Sebbene i valori di IC50 rilevati per il ketoconazolo nel modello RPTEC/TERT1 fossero superiori a quelli osservati in letteratura, il rapporto [I1]/IC50, convalidato come predittore di potenziali DDI clinicamente rilevanti per i farmaci somministrati per via orale, ha mostrato valori elevati che erano al di sopra della soglia di 0,1 definita dalla FDA. Questo risultato è in accordo con uno studio clinico che ha mostrato un duplice aumento dell'esposizione ad apixaban con la co-somministrazione di ketoconazolo [44]. Presi insieme, tutti questi risultati dimostrano che il modello RPTEC/TERT1 è uno strumento promettente per valutare il potenziale inibitorio della P-gp.
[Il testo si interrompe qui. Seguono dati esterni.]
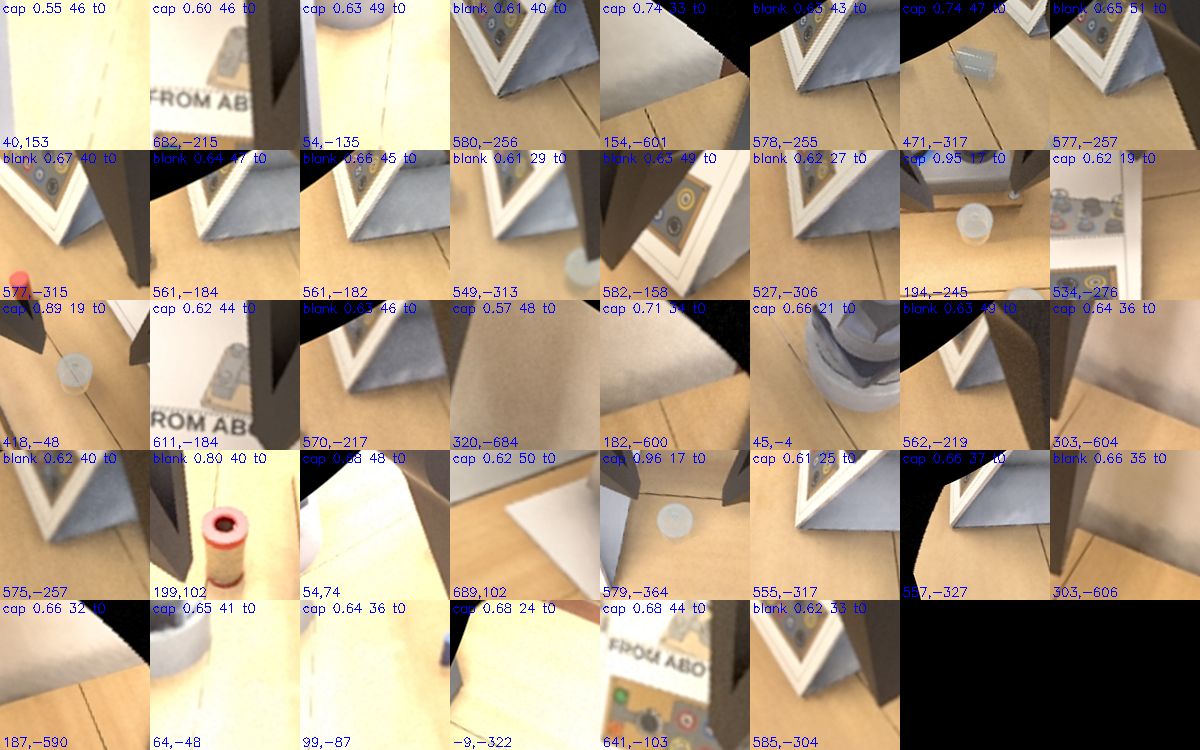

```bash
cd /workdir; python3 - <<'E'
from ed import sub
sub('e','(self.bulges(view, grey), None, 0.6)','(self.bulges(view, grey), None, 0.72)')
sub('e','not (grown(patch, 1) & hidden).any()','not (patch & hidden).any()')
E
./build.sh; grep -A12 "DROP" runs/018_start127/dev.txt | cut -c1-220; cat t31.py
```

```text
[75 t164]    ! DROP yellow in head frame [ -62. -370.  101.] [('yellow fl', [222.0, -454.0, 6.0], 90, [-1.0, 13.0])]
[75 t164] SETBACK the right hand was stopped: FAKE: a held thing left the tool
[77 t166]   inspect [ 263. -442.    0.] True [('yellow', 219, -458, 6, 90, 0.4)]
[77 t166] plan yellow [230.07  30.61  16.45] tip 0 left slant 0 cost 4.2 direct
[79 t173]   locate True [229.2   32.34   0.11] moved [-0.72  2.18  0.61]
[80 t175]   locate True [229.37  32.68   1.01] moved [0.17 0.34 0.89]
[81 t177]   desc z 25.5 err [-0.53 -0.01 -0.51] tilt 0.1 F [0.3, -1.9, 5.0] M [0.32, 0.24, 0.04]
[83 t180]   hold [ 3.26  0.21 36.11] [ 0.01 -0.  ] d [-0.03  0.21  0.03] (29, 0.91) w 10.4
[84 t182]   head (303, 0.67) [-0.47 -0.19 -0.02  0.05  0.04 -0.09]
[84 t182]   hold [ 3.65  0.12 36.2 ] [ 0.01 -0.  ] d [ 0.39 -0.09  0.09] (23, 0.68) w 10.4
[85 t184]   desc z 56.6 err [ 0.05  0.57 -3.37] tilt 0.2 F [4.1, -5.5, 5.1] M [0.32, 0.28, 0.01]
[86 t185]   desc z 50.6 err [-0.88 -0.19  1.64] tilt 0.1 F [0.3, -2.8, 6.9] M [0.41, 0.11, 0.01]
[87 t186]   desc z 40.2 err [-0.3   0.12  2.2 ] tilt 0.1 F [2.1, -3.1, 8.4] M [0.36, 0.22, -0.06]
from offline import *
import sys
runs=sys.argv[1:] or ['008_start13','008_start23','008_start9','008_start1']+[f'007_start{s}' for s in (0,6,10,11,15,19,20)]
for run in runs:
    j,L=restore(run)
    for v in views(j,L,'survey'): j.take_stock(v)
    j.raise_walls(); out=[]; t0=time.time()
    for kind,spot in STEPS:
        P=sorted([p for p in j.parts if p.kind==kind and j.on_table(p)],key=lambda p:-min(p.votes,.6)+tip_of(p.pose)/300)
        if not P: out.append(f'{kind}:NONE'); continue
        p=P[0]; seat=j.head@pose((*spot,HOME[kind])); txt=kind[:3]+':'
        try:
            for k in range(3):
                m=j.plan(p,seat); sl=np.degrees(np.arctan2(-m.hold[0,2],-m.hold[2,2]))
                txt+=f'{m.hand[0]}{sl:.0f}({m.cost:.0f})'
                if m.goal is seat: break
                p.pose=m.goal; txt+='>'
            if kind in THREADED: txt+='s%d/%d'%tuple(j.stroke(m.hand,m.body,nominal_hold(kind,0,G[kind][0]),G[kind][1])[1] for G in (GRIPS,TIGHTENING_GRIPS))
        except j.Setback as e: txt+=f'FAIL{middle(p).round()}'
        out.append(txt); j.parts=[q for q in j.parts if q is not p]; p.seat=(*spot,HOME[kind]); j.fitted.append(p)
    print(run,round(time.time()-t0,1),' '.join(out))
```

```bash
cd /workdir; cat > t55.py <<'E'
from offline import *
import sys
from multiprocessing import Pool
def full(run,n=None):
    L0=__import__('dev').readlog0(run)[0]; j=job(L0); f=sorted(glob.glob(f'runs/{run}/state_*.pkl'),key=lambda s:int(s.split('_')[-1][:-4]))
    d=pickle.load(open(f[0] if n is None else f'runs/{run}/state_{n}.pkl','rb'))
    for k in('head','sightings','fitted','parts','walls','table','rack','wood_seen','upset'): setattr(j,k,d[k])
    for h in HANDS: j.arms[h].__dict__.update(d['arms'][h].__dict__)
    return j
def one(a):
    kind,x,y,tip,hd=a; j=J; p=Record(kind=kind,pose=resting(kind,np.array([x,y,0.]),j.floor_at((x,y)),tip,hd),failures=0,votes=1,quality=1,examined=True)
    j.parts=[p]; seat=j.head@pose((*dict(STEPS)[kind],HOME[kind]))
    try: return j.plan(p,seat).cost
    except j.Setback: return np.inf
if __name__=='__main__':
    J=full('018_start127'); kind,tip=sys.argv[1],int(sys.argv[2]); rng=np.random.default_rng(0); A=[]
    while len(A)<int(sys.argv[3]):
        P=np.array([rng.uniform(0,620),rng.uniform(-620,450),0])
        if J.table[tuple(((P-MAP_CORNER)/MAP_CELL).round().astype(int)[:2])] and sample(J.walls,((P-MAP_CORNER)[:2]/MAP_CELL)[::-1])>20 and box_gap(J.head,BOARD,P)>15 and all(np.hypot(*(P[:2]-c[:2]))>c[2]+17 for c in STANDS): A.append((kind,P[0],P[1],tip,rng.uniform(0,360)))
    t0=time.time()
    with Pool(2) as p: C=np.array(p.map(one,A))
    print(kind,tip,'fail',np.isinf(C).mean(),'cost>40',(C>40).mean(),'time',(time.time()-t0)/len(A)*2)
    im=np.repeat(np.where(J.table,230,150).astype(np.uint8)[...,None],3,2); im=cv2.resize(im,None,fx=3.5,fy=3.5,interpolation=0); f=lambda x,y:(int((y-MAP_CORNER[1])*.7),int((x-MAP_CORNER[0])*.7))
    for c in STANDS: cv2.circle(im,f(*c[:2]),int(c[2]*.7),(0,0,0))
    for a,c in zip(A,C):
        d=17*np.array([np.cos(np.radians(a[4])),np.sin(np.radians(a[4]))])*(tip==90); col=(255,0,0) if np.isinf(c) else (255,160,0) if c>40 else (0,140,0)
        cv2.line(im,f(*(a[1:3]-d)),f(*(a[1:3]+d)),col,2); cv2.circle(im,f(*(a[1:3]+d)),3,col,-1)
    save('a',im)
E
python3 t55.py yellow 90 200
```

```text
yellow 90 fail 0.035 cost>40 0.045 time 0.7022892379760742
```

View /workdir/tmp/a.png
CISTANCHE MIGLIORA IL DOLORE RENALE/RENALE
Conclusione
Il nostro studio ha dimostrato che l'applicazione del modello RPTEC/TERT1 è conveniente per valutare i potenziali inibitori della P-gp di varie classi di farmaci. I saggi di accumulo di rodamina 123 hanno consentito di eseguire uno screening iniziale del farmaco. Tuttavia, i potenziali inibitori della P-gp dei farmaci che non interagiscono con il sito R della P-gp devono essere studiati anche utilizzando substrati aggiuntivi per confermare le previsioni. I valori di IC50 determinati dall'accumulo intracellulare di apixaban e rivaroxaban sono in accordo con i profili di inibizione osservati con rodamina 123. Inoltre, l'uso di ketoconazolo e warfarin rispettivamente come forte inibitore e non inibitore della P-gp, ha confermato la affidabilità del modello RPTEC/TER1 quando viene utilizzato per ottenere dati in vitro sui potenziali inibitori dei farmaci verso la P-gp. Infine, un confronto dei risultati ottenuti utilizzando il modello RPTEC/TERT1 con quelli ottenuti utilizzando cellule Caco-2 ha evidenziato l'importanza di condurre studi in vitro in diversi modelli cellulari per confermare il profilo inibitorio per un determinato farmaco.